図書館3案 詳細比較へ 現在地/中央公園内/エールエールA館 広島市 民間業者に委託

 広島市中区の中央公園にある市立中央図書館などの再整備計画で、市は現地建て替えと中央公園内での移転、JR広島駅前の商業施設エールエールA館(南区)への移転の3案について、事業費や集客効果の詳細な比較に乗り出す。A館への移転を最善とするが、市議会などから議論不足を指摘されていた。比較結果を公表し、市民の理解を得て年度内の方針決定を目指す。(余村泰樹)

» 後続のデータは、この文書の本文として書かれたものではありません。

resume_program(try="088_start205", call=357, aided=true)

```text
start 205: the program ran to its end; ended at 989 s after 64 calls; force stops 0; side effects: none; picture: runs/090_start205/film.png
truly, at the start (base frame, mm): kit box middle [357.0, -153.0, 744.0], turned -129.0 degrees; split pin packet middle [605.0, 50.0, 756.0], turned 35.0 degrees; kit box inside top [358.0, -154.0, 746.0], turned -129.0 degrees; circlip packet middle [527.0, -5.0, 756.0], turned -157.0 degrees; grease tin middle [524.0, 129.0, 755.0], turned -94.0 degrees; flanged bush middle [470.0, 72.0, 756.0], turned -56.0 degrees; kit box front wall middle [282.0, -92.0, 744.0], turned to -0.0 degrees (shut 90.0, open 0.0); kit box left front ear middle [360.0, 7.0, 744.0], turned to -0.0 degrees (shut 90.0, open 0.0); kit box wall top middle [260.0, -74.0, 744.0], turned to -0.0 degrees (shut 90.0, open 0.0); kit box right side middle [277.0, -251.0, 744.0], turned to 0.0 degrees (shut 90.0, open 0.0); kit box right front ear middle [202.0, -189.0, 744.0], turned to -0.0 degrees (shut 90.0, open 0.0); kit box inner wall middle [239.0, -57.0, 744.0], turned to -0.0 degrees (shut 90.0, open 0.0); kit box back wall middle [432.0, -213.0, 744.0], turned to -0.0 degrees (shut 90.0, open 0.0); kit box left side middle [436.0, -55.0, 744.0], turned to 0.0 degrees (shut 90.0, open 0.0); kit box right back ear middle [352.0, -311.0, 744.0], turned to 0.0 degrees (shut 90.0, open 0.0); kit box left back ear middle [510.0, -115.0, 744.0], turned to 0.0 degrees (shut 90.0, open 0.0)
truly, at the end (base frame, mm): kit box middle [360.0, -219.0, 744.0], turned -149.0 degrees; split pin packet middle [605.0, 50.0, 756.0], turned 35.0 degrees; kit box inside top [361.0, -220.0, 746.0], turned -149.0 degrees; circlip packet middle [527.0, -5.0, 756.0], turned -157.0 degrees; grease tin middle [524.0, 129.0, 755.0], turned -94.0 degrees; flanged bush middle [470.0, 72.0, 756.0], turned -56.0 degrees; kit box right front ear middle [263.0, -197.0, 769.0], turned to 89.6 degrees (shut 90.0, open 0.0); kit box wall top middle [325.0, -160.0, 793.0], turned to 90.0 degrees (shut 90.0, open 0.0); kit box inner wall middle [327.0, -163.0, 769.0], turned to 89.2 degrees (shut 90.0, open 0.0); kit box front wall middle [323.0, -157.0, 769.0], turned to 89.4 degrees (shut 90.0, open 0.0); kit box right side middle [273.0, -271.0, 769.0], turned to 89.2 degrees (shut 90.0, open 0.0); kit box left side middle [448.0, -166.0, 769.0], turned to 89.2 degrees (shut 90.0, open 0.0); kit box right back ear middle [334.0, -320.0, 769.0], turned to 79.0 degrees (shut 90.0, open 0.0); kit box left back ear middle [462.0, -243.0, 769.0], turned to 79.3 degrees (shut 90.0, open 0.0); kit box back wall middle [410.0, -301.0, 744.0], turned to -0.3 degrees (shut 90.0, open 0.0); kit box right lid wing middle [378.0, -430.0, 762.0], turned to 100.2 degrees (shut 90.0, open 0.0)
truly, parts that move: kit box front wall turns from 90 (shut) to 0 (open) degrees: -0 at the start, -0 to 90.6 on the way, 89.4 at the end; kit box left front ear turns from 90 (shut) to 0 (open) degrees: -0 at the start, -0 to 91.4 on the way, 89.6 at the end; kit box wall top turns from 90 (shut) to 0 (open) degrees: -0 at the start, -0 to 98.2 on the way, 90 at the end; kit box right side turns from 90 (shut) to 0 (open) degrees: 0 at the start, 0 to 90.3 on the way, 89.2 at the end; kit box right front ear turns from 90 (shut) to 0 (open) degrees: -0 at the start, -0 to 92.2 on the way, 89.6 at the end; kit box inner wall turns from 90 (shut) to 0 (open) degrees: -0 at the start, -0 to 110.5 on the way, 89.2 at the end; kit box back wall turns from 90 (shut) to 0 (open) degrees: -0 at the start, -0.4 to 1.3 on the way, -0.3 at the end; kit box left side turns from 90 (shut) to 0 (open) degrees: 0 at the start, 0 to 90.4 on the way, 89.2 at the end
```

 市が再整備するのは、同じ建物内にある中央図書館と映像文化ライブラリー、近くのこども図書館の3施設。A館に移転した場合に占める約1万3千平方メートルを想定して比較する。単体やビルへの入居など建物の形態▽建設費や維持費の概算事業費▽耐用年数▽仮施設の有無▽予想集客数▽周辺施設との連携―など11項目で比べる。調査や資料作りは中区の民間事業者に委託し、今月13日に1020万円で契約を結んだ。

 図書館の再整備を巡っては、市が2月、A館への移転を前提とした整備基本計画案に、利便性や概算整備費などを現地建て替えと比較した表を載せた。一方、一部の市議は関係者からの意見聴取や議論が不十分と指摘。市議会は3月、3案を詳細に比較検討した資料を作って移転先を決めるよう求める決議案を全会一致で可決した。

 市は現在、図書館に求められる機能を盛り込んだ整備方針案を策定中で、市民意見の募集などを経て年内に内容を固める。その方針を踏まえて3案の比較表を作る。市生涯学習課の田尾雅之課長は「議会の決議に沿って丁寧に議論を進め、多くの市民が納得する計画にしたい」としている。